Drotte was our captain, and Eata put an arm and a leg through the iron palings, but it was immediately clear that there was no hope of his getting his body to follow.
"Someone's coming," Roche whispered. Drotte jerked Eata out.
I looked down the street. Lanterns swung there among the fog-muffled sounds of feet andvoices. I would have hidden, but Roche held me, saying, "Wait, I see pikes."
"Do you think it's the guard returning?"
He shook his head. "Too many."
"A dozen men at least," Drotte said.
Still wet from Gyoll we waited. In the recesses of my mind we stand shivering there even now. Just as all that appears imperishable tends toward its own destruction, those moments that at the time seem the most fleeting recreate themselves--not only in my memory (which in the final accounting loses nothing) but in the throbbing of my heart and the prickling of my hair, making themselves new just as our Commonwealth reconstitutes itself each morning in the shrill tones of its own clarions.
The men had no armor, as I could soon see by the sickly yellow light of the lanterns; but they had pikes, as Drotte had said, and staves and hatchets. Their leader wore a long, double-edged knife in his belt.
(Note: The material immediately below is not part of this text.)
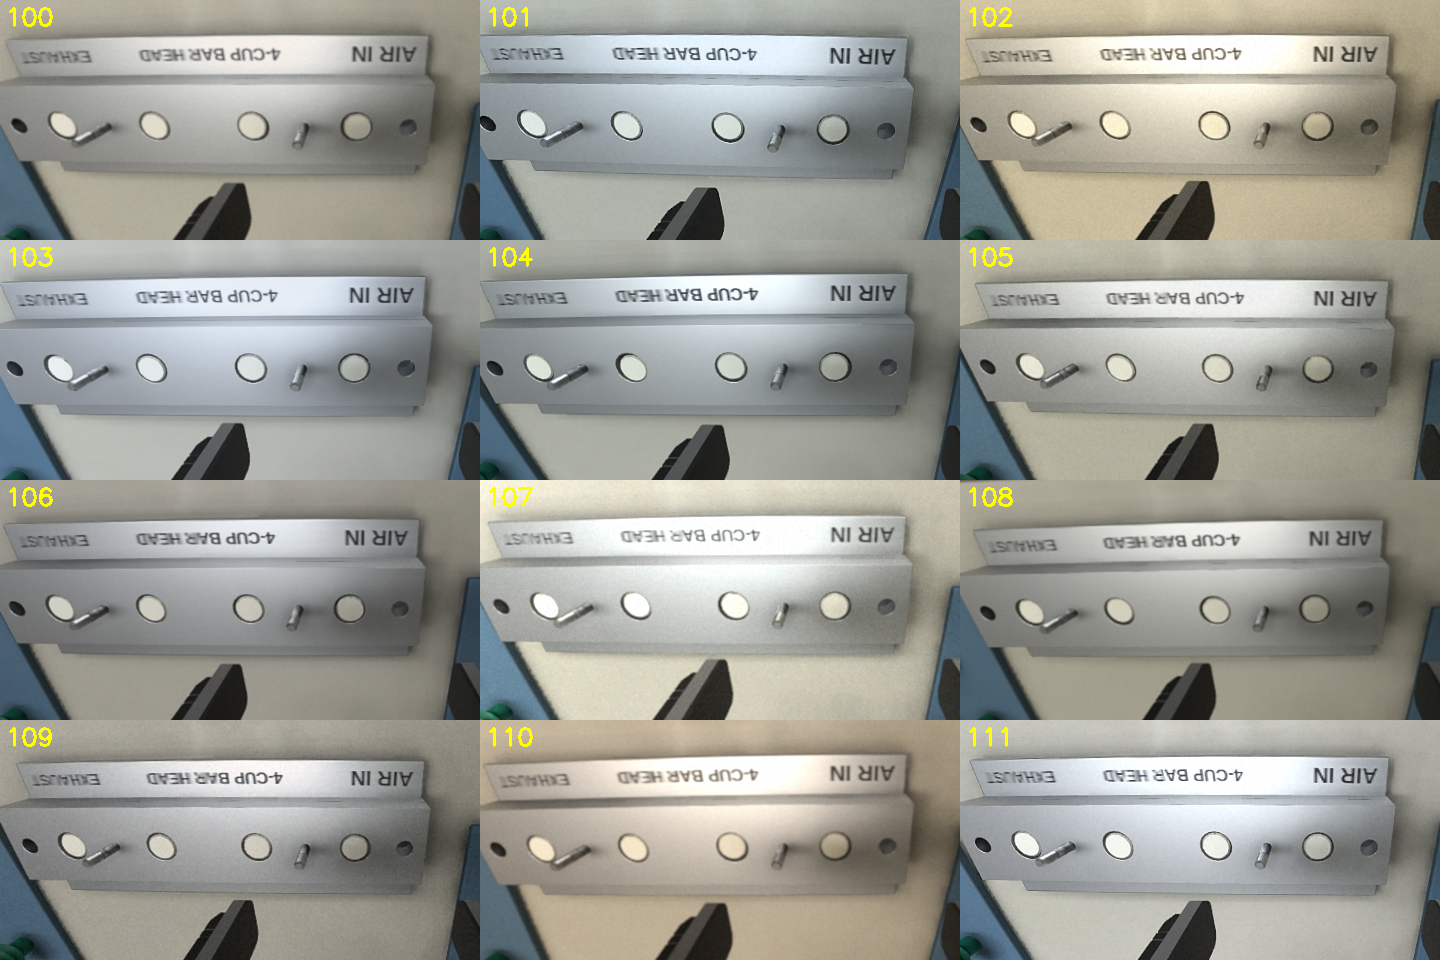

What interested me more was the massive key threaded on a cord around his neck; it looked as if it might fit the lock of the gate.
Little Eata fidgeted with nervousness, and the leader saw us and lifted his lantern over his head. "We're waiting to get in, goodman," Drotte called. He was the taller, but he made his dark face humble and respectful.
"Not until dawn," the leader said gruffly. "You young fellows had better get home."
"Goodman, the guard was supposed to let us in, but he's not here."
"You won't be getting in tonight." The leader put his hand on the hilt of his knife before taking a step closer. For a moment I was afraid he knew who we were.
Drotte moved away, and the rest of us stayed behind him. "Who are you, goodman? You're not soldiers."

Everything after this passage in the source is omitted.